As the mornings become more crisp and the leaves change into colors of autumn, the kids and I enjoy walking and conversing together.
“That’s pretty much the biggest tree I’ve ever seen!” Hud exclaimed as he examined a magnolia tree.
It brought back wonderful memories of climbing my grandmother’s magnolia, going as high as we could, conquering the majestic tower of branches.
He picked up a leaf and said, “I think I’ll keep this one.”
“What do you like about it?” I asked.
“What are other adjectives, or describing words, for the leaf?” I questioned, purposefully using a part of speech, and being somewhat proud of myself.
“Green, smooth, shiny, pretty, & it came from a ginormous tree!” he said excitedly. This mama was proud.
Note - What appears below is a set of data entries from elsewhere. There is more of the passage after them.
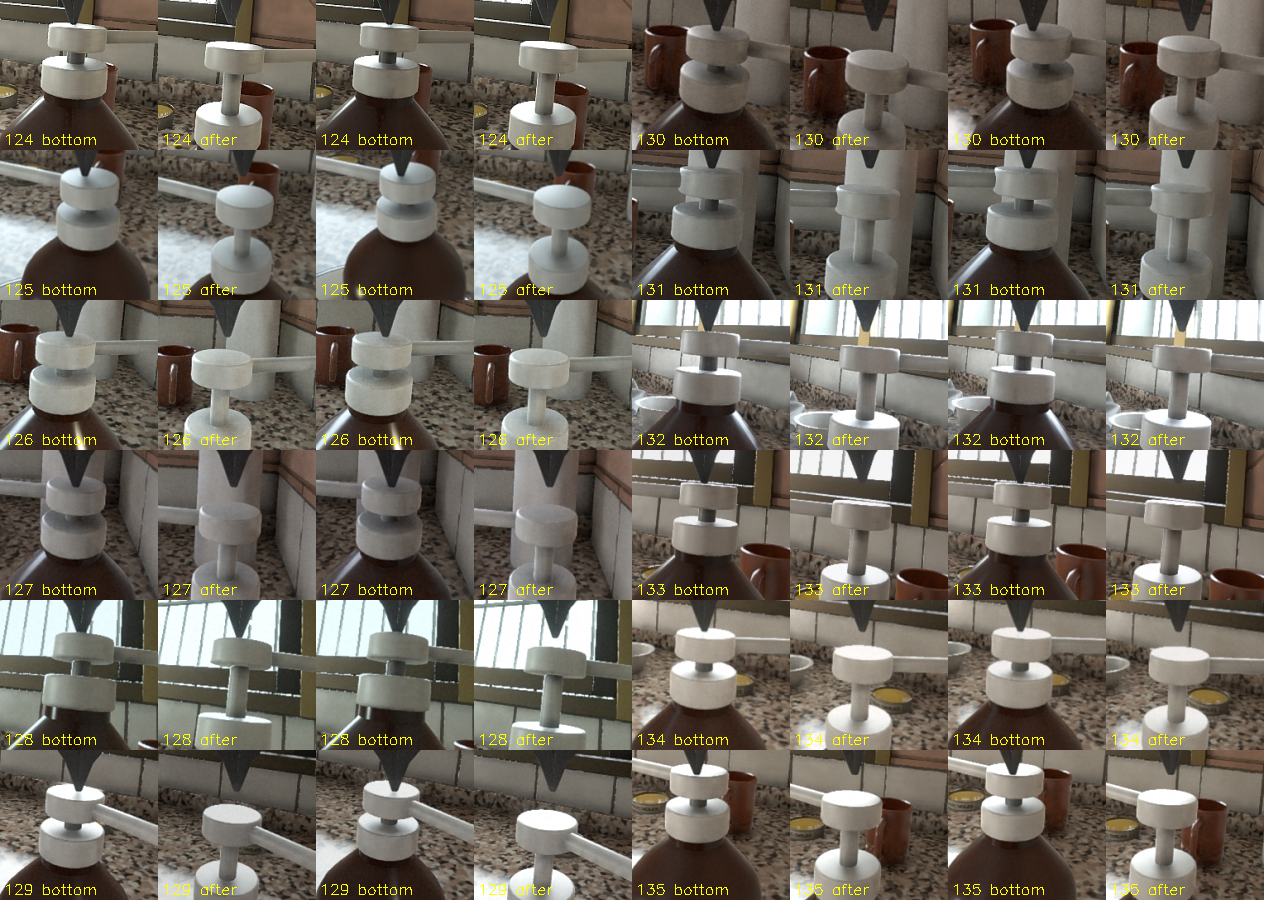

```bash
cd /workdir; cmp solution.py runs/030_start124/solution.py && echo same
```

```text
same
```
Then I had an idea…
He was so enamored with the leaves & trees, so we should collect leaves, rocks, flowers, clovers, & whatever we can find for a craft.
Hello, fun lesson!
“Well, go ahead & keep that leaf, & we’ll find other things we like, too! Like a nature hunt!”
“Yeah, Mommy! Let’s do that!”
We walked back to the house & grabbed an old bucket to begin our search.
“Oh, Mommy! Look at that! They’re like flower pillows! What is that?”
“Those are my hydrangeas. Pick one if you’d like!”
He added that to his bucket with a big grin. We talked about the different colors they come in, and he used more adjectives to describe them so willingly. He was genuinely excited to be learning and exploring. What four-year-old doesn’t like to pick things up off the ground and get dirty, after all?
We explored some more, and he noticed the falling leaves and changing colors. This brought on the new vocabulary word foliage, and he was able to put together the pieces of learning about the seasons. As conversation progressed about foliage, seasons, and weather, it then led to hibernation and migration. More vocabulary words! More learning opportunities!
I thought, “This is schooling at its best. We’re having intentional, hands-on conversations in God’s beautiful world, learning in a way that will stick with us.”
After an hour in the cool morning air, we decided we had enough in our bucket to make a craft. I got out our paints, and we laid out each leaf, flower, herb, and twig we could find.
“Let’s change the leaves' colors with our paint!”
Instead of telling Hud what to do, I picked up my paintbrush and a leaf, and I started my imprinting. He watched me and started doing it, too! He needed no instruction because he observed and did it himself.
He giggled, “I’m going to make this leaf purple and yellow!”
He painted with his little dimpled hands, and I smiled and enjoyed watching his creative mess.
“Look at this one, Mommy! It’s a blue leaf! It kind of looks like the pillow flowers… the hydrangea.”
I listened to him recount everything he had just learned and apply it to his art. He intricately laid each painted piece on the paper, and then gently peeled it off. Even though the leaves will die and we’ll have to throw these all out, he’ll be able to look at his picture and see each thing we found together.
We wanted to keep going, so we painted our hands and made them into leaves, too, only using the colors of fall foliage. He noticed, “look- our hands have lines like the leaves do.”
He was so observant & full of wonder.
The hand-prints were my favorite part of our crafts, because someday his sweet, little hands will turn into big, strong man hands. These little hand-prints will be a glimpse for me to remember how small he once was, and how special our time was together.
“I’m never going to throw these away, and I’ll always remember this day when I look at them,” I thought.
I’ll look back on our lessons, our walks, and conversations. I’ll remember the twinkle in his eyes and his willingness to learn.
Being a mother is such a holy privilege and our time is so precious
So, my Mama friend reading this, I encourage you to be intentional and so present with your children. Put your phone down, your book, your laundry basket, and understand that it will still be there, but these moments are fleeting.
God has given you a blessing and a duty, so own it, be obedient, and enjoy the beautiful nature walks and messy crafts.
I know the Lord smiled upon me on that crisp morning, and a few foliage and season changes from now, I’ll be in this same spot obedient, full of gratitude, and collecting leaves with my children.